Не говоря больше ни слова, старик, согнув спину, попятился к дверям. До сего дня он ни разу не удостаивался порки на конюшне, однако и обижаться на барина было грешно: Захар знал, что крепко провинился, и готов был понести вдесятеро более суровое наказание, чем те несчастные пять плетей, на которые расщедрился незлобивый Андрей Савельевич.
– И скажи там, чтоб поесть принесли, – крикнул ему вдогонку Зимин. – Пристал я что-то с дороги, проголодался…
Из поездки к соседу думный боярин Феофан Иоаннович Долгопятый возвращался мрачнее тучи. Развалясь на сиденье своей богато изукрашенной колымаги, занимая почти всю его ширину своей брюхатой тушей, облаченной в шелка, бархат и, несмотря на лето, душный бобровый мех, боярин сердито мял унизанной перстнями мясистой ладонью длинную густую бороду и хмурил косматые брови. Отпрыск его и наследник, названный в честь деда (а заодно, чего уж греха таить, и царя-батюшки) Иоанном, комком рыхлого мяса трясся на сиденье супротив родителя. Отроком Ванятка был крупным, упитанным, волос имел златой, волнистый, глаз голубой, а щёки румяные – словом, ежели подумать, лепота и умиление. Ни дать ни взять, королевич из сказки, хоть ты сей момент корону ему на чело клади.

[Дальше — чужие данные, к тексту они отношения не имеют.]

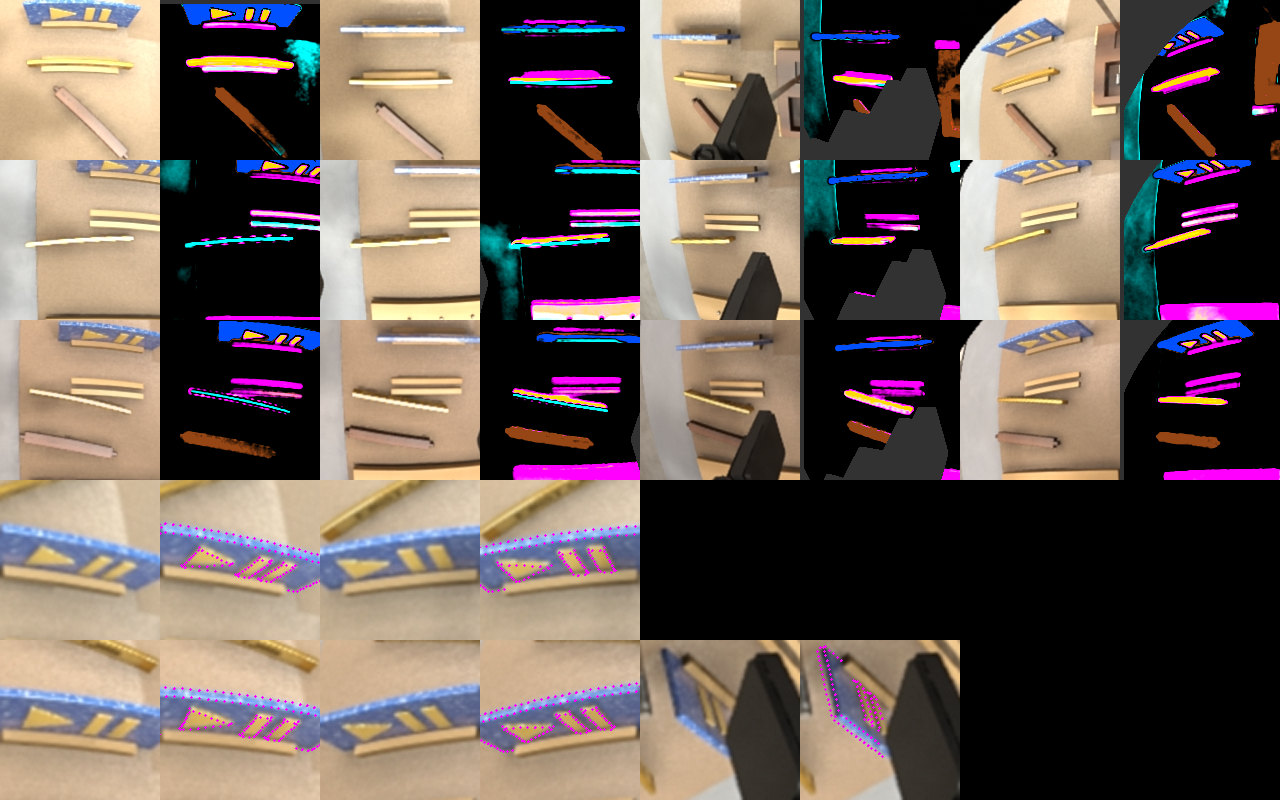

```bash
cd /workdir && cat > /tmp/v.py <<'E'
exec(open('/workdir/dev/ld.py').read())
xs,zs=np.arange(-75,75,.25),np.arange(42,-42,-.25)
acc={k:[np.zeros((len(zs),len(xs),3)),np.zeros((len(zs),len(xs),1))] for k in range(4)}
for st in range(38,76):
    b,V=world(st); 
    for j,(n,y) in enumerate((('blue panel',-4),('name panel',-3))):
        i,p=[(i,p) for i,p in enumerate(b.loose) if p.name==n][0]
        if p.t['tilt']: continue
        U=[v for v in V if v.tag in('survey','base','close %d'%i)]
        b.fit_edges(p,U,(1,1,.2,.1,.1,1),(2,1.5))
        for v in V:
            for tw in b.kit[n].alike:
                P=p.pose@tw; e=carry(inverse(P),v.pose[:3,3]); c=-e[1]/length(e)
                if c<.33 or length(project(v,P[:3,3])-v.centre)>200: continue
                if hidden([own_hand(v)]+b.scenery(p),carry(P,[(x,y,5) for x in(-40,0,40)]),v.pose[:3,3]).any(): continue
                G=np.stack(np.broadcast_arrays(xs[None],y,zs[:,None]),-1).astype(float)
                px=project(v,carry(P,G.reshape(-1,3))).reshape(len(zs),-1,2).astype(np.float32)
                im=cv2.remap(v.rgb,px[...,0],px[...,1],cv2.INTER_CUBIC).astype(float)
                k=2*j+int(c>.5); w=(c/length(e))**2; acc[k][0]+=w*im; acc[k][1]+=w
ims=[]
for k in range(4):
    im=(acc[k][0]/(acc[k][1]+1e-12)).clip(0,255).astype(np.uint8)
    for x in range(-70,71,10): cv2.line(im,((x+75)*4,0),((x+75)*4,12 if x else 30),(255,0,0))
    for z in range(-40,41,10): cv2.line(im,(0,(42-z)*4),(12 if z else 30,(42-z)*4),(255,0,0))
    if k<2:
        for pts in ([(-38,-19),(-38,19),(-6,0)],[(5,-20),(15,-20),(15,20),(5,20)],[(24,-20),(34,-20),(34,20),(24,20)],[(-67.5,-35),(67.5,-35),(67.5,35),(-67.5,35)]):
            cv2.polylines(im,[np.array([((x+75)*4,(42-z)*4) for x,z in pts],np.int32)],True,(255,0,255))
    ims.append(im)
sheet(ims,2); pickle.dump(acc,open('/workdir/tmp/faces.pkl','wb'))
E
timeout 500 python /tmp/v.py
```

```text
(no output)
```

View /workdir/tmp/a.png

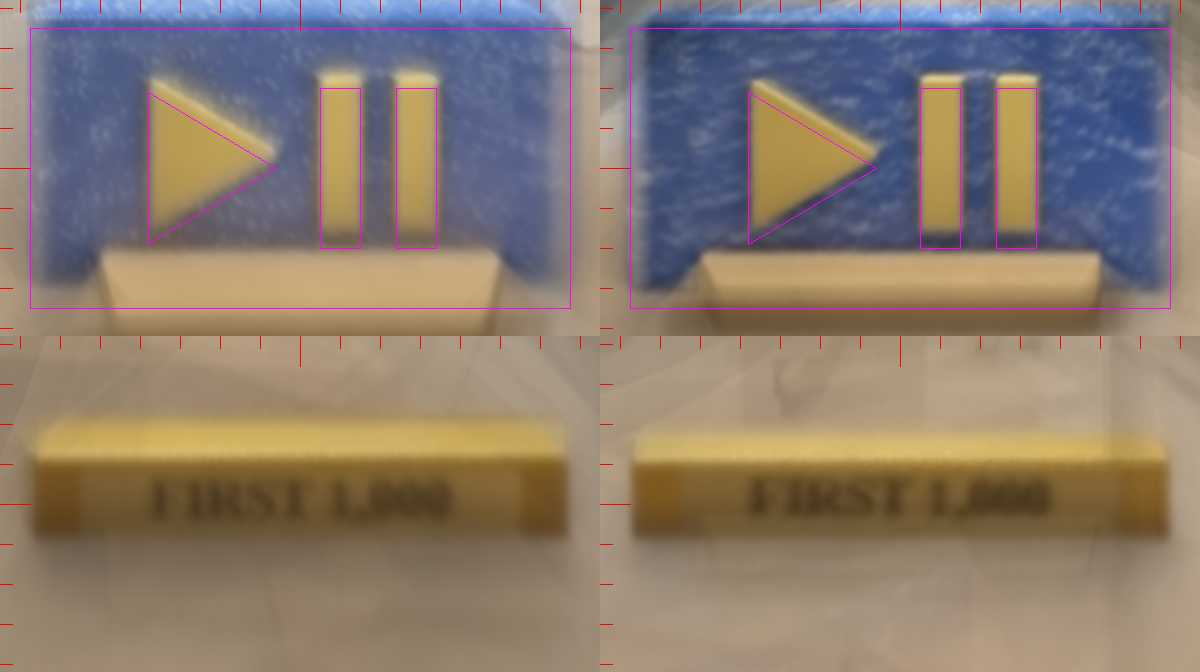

Однако в лике «королевича», коему по детству полагалось выглядеть невинным и чистым, уже без труда читалось тупое упрямство, свойственное, по слухам, низкорослому коньку с предлинными ушами, что обитает в ханских землях и зовётся ишаком либо, иначе, ослом. Насчёт ишака Феофан Иоаннович доподлинно не знал, ибо бывать в низовьях Волги или, того хуже, в Крыму ему, слава богу, не доводилось, однако выражение Иванова лица было ему хорошо знакомо: выпяченная особым манером нижняя губа, сведённые к переносице редкие по малолетству брови и презлой взгляд исподлобья боярин не раз и не два видывал в зеркале, когда расчёсывал перед ним бороду. Сие означало, что фамильное упрямство, коим род Долгопятых славился не хуже ишака, отпрыск унаследовал в полной мере. Однако ж вот беда: помимо упрямства, стати да тяжёлого округлого подбородка, сын не взял от отца ничего – ни ума, ни твёрдости, ни таланта в плетении придворных хитростей, кои в те времена на Руси ещё не начали называть заморским словом «интриги». Уродился он, по всему видать, в мать – рыхл, неразумен паче дозволительного даже в его нежном возрасте, да к тому ещё и боязлив; качества эти, проявляясь совокупно с фамильным упрямством и им усугубляясь, порой заставляли Феофана Иоанновича горько сожалеть о том, что сын не помер во младенчестве. Сожалел он о том когда тайно, а когда и вслух, громко, на весь дом, укоряя себя за то, что не додумался вовремя удавить отпрыска в колыбели собственными руками, пока тот не вырос в этакого, прости Господи, бесталанного дурня.
Зла своему наследнику боярин, конечно же, не желал, ибо кто же, находясь в здравом рассудке, всерьёз возжелает затоптать собственное семя, продолжение своё в скорбной земной юдоли? Однако огорчений сын ему приносил много, и, от природы будучи гневливым да вспыльчивым, розог на вразумление неразумного отрока боярин Долгопятый не жалел. Младой боярин Иоанн Феофанович и ныне неловко ёрзал на лавке, пытаясь пристроиться как-нибудь так, чтоб дорожная тряска поменьше отдавала в поротый зад. Ёрзанье сие вкупе с громадным синяком, что занимал едва ли не всю левую щёку, почти полностью скрывая глаз, многократно усиливало раздражение Феофана Иоанновича против своего бестолкового отпрыска, ибо лишний раз напоминало о том, чего боярин и без того не мог забыть. Что же это, в самом деле, за напасть: он, думный боярин, вместо государевых дел должен думать о какой-то мальчишечьей потасовке, в коей к тому же повинен единственно его неразумный отпрыск!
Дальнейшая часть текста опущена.